Я присела за письменный стол Харольда, расчищая себе место для чашки, когда моё внимание привлек листок, до моего вмешательства лежавший в самом низу. Когда я начала сдвигать все в сторону, он обнаружился, гордо лежа и сияя разнообразием чернил. Это были расчеты, которых у Харольда было полно, но это были те самые расчеты, которые он мне уже показывал.
Я зашуршала остальными листами, перебирая их и понимая, что на них всех было написано одно и то же. Одни и те же расчеты, одни и те же цифры.

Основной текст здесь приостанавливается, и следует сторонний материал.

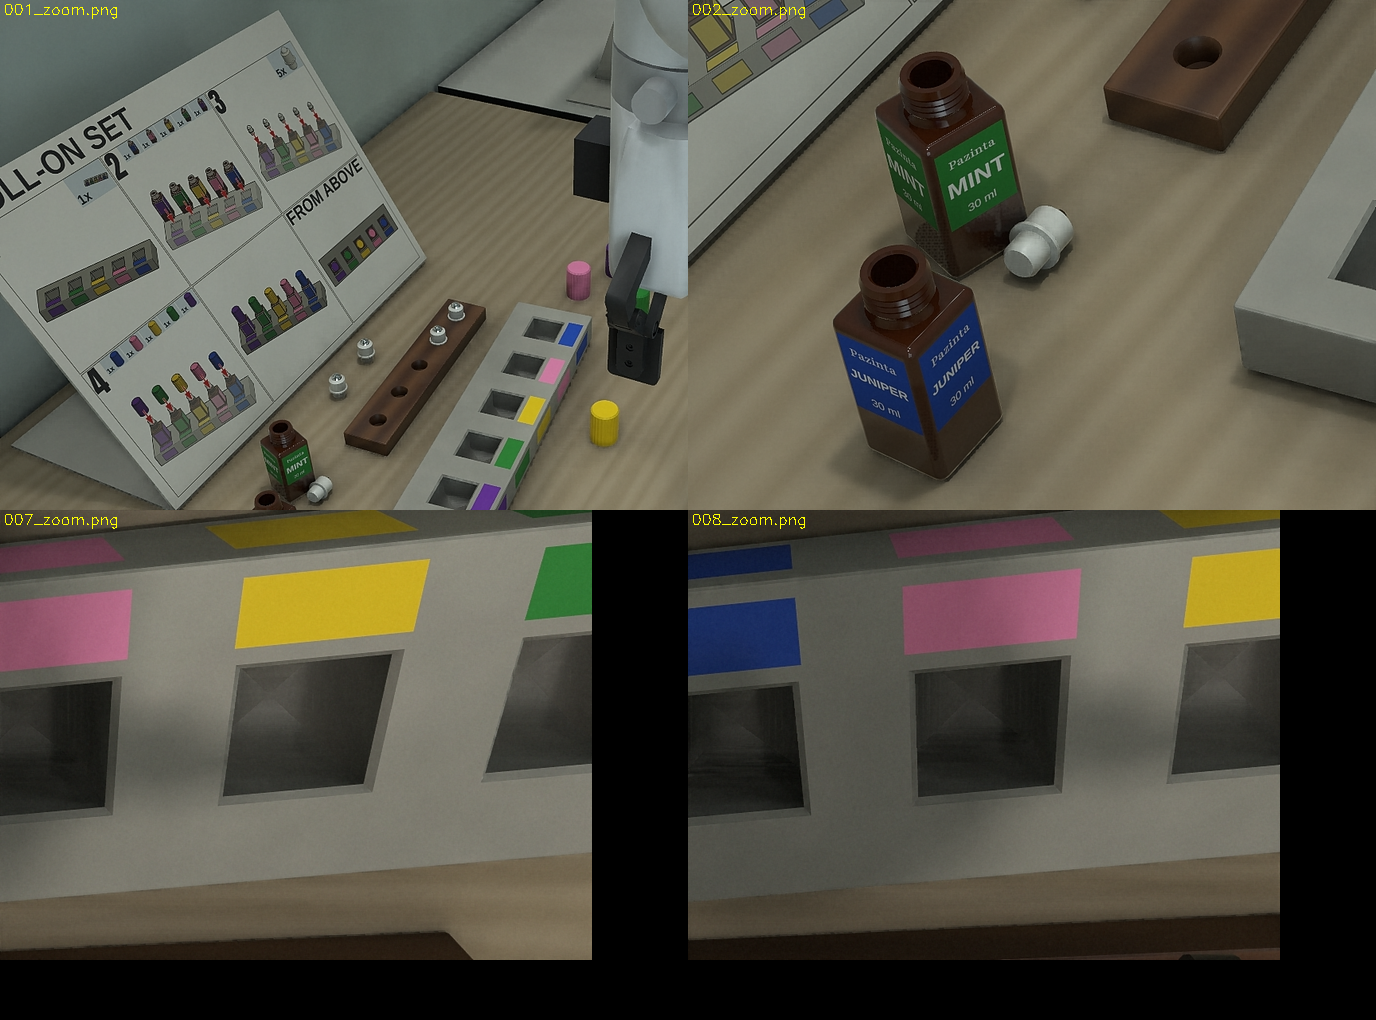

О нумерологии я знала мало, но я знала одно — несмотря на все расчеты и цифры, наука точной не была. Она принимала во внимание слишком много коэффициентов, чтобы быть точной. Я просмотрела все листки. Коэффициенты действительно менялись, числа, которые он использовал, местами отличались друг от друга, но результат был неизменным. На каждом листке, с каждый разом все более дрожащей рукой, было написана дата. Второе декабря. Это было завтра.
Я отложила бутерброд — есть мне расхотелось мигом. Завтра! Черт возьми, завтра. Слишком быстро, слишком рано, я ещё не смогла ничего придумать. Дурацкая болезнь! Дурацкие темные маги, чтоб их Тьма к себе прибрала!